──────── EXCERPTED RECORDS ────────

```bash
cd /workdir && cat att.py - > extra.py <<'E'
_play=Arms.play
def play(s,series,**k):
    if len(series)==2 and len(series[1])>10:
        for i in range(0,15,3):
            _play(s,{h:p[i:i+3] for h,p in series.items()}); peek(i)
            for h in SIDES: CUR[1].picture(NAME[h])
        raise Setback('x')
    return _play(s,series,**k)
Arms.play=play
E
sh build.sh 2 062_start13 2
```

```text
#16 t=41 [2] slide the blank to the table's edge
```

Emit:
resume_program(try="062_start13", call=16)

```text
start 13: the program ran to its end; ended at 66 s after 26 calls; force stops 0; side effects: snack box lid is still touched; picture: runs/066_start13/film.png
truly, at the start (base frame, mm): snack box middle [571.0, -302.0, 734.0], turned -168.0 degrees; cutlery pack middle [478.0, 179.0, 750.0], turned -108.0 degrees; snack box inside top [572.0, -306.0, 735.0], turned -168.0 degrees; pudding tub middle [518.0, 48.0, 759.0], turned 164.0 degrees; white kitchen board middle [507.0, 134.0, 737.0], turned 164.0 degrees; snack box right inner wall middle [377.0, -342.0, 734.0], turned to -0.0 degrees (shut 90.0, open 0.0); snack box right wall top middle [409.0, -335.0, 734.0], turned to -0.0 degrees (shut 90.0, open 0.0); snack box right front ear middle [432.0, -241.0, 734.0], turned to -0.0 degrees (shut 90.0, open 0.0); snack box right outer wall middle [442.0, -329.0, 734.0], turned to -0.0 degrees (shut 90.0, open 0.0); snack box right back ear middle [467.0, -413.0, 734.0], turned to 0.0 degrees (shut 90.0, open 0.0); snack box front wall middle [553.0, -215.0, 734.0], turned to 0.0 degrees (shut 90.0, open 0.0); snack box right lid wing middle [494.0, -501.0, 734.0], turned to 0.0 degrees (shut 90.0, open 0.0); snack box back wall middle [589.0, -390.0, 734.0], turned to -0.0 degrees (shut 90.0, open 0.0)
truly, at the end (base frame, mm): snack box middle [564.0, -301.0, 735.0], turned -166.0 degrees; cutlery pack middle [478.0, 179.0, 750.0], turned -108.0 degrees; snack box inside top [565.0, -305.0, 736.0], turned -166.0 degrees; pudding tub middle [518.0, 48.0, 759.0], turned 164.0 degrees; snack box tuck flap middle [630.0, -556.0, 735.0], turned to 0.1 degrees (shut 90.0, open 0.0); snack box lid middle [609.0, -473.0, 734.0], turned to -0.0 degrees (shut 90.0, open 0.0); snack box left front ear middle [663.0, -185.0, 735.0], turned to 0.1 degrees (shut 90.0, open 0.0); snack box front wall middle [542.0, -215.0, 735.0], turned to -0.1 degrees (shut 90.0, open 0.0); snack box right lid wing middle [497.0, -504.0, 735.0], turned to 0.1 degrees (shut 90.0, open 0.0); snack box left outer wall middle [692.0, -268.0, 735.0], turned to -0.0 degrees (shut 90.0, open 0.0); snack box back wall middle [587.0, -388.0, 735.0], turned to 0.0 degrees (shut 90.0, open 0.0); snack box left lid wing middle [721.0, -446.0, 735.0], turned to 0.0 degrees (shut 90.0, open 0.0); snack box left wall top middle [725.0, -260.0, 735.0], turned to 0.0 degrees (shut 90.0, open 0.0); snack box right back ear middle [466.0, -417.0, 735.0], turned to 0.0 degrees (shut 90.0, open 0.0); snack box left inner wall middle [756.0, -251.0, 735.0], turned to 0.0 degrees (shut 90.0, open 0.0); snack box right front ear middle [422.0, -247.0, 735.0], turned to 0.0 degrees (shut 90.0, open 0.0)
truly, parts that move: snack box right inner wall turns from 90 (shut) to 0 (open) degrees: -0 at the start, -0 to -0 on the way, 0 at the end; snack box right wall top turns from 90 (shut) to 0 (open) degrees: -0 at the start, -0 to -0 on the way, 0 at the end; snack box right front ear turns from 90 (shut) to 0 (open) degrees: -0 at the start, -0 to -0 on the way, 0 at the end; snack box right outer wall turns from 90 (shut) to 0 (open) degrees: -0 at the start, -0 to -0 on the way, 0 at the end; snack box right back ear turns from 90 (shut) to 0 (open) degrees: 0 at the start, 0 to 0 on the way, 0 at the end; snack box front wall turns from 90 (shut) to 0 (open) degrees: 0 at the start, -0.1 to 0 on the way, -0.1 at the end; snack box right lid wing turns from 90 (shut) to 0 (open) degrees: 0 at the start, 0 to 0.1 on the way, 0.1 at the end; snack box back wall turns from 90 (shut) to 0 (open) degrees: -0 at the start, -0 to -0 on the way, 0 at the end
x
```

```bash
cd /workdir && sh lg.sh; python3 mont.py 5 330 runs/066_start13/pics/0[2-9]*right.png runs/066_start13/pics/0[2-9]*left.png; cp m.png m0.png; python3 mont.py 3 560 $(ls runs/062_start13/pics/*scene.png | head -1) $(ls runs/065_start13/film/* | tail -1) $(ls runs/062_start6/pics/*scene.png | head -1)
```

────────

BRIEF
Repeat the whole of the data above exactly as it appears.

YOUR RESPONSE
```bash
cd /workdir && cat att.py - > extra.py <<'E'
_play=Arms.play
def play(s,series,**k):
    if len(series)==2 and len(series[1])>10:
        for i in range(0,15,3):
            _play(s,{h:p[i:i+3] for h,p in series.items()}); peek(i)
            for h in SIDES: CUR[1].picture(NAME[h])
        raise Setback('x')
    return _play(s,series,**k)
Arms.play=play
E
sh build.sh 2 062_start13 2
```

```text
#16 t=41 [2] slide the blank to the table's edge
```

Emit:
resume_program(try="062_start13", call=16)

```text
start 13: the program ran to its end; ended at 66 s after 26 calls; force stops 0; side effects: snack box lid is still touched; picture: runs/066_start13/film.png
truly, at the start (base frame, mm): snack box middle [571.0, -302.0, 734.0], turned -168.0 degrees; cutlery pack middle [478.0, 179.0, 750.0], turned -108.0 degrees; snack box inside top [572.0, -306.0, 735.0], turned -168.0 degrees; pudding tub middle [518.0, 48.0, 759.0], turned 164.0 degrees; white kitchen board middle [507.0, 134.0, 737.0], turned 164.0 degrees; snack box right inner wall middle [377.0, -342.0, 734.0], turned to -0.0 degrees (shut 90.0, open 0.0); snack box right wall top middle [409.0, -335.0, 734.0], turned to -0.0 degrees (shut 90.0, open 0.0); snack box right front ear middle [432.0, -241.0, 734.0], turned to -0.0 degrees (shut 90.0, open 0.0); snack box right outer wall middle [442.0, -329.0, 734.0], turned to -0.0 degrees (shut 90.0, open 0.0); snack box right back ear middle [467.0, -413.0, 734.0], turned to 0.0 degrees (shut 90.0, open 0.0); snack box front wall middle [553.0, -215.0, 734.0], turned to 0.0 degrees (shut 90.0, open 0.0); snack box right lid wing middle [494.0, -501.0, 734.0], turned to 0.0 degrees (shut 90.0, open 0.0); snack box back wall middle [589.0, -390.0, 734.0], turned to -0.0 degrees (shut 90.0, open 0.0)
truly, at the end (base frame, mm): snack box middle [564.0, -301.0, 735.0], turned -166.0 degrees; cutlery pack middle [478.0, 179.0, 750.0], turned -108.0 degrees; snack box inside top [565.0, -305.0, 736.0], turned -166.0 degrees; pudding tub middle [518.0, 48.0, 759.0], turned 164.0 degrees; snack box tuck flap middle [630.0, -556.0, 735.0], turned to 0.1 degrees (shut 90.0, open 0.0); snack box lid middle [609.0, -473.0, 734.0], turned to -0.0 degrees (shut 90.0, open 0.0); snack box left front ear middle [663.0, -185.0, 735.0], turned to 0.1 degrees (shut 90.0, open 0.0); snack box front wall middle [542.0, -215.0, 735.0], turned to -0.1 degrees (shut 90.0, open 0.0); snack box right lid wing middle [497.0, -504.0, 735.0], turned to 0.1 degrees (shut 90.0, open 0.0); snack box left outer wall middle [692.0, -268.0, 735.0], turned to -0.0 degrees (shut 90.0, open 0.0); snack box back wall middle [587.0, -388.0, 735.0], turned to 0.0 degrees (shut 90.0, open 0.0); snack box left lid wing middle [721.0, -446.0, 735.0], turned to 0.0 degrees (shut 90.0, open 0.0); snack box left wall top middle [725.0, -260.0, 735.0], turned to 0.0 degrees (shut 90.0, open 0.0); snack box right back ear middle [466.0, -417.0, 735.0], turned to 0.0 degrees (shut 90.0, open 0.0); snack box left inner wall middle [756.0, -251.0, 735.0], turned to 0.0 degrees (shut 90.0, open 0.0); snack box right front ear middle [422.0, -247.0, 735.0], turned to 0.0 degrees (shut 90.0, open 0.0)
truly, parts that move: snack box right inner wall turns from 90 (shut) to 0 (open) degrees: -0 at the start, -0 to -0 on the way, 0 at the end; snack box right wall top turns from 90 (shut) to 0 (open) degrees: -0 at the start, -0 to -0 on the way, 0 at the end; snack box right front ear turns from 90 (shut) to 0 (open) degrees: -0 at the start, -0 to -0 on the way, 0 at the end; snack box right outer wall turns from 90 (shut) to 0 (open) degrees: -0 at the start, -0 to -0 on the way, 0 at the end; snack box right back ear turns from 90 (shut) to 0 (open) degrees: 0 at the start, 0 to 0 on the way, 0 at the end; snack box front wall turns from 90 (shut) to 0 (open) degrees: 0 at the start, -0.1 to 0 on the way, -0.1 at the end; snack box right lid wing turns from 90 (shut) to 0 (open) degrees: 0 at the start, 0 to 0.1 on the way, 0.1 at the end; snack box back wall turns from 90 (shut) to 0 (open) degrees: -0 at the start, -0 to -0 on the way, 0 at the end
x
```

```bash
cd /workdir && sh lg.sh; python3 mont.py 5 330 runs/066_start13/pics/0[2-9]*right.png runs/066_start13/pics/0[2-9]*left.png; cp m.png m0.png; python3 mont.py 3 560 $(ls runs/062_start13/pics/*scene.png | head -1) $(ls runs/065_start13/film/* | tail -1) $(ls runs/062_start6/pics/*scene.png | head -1)
```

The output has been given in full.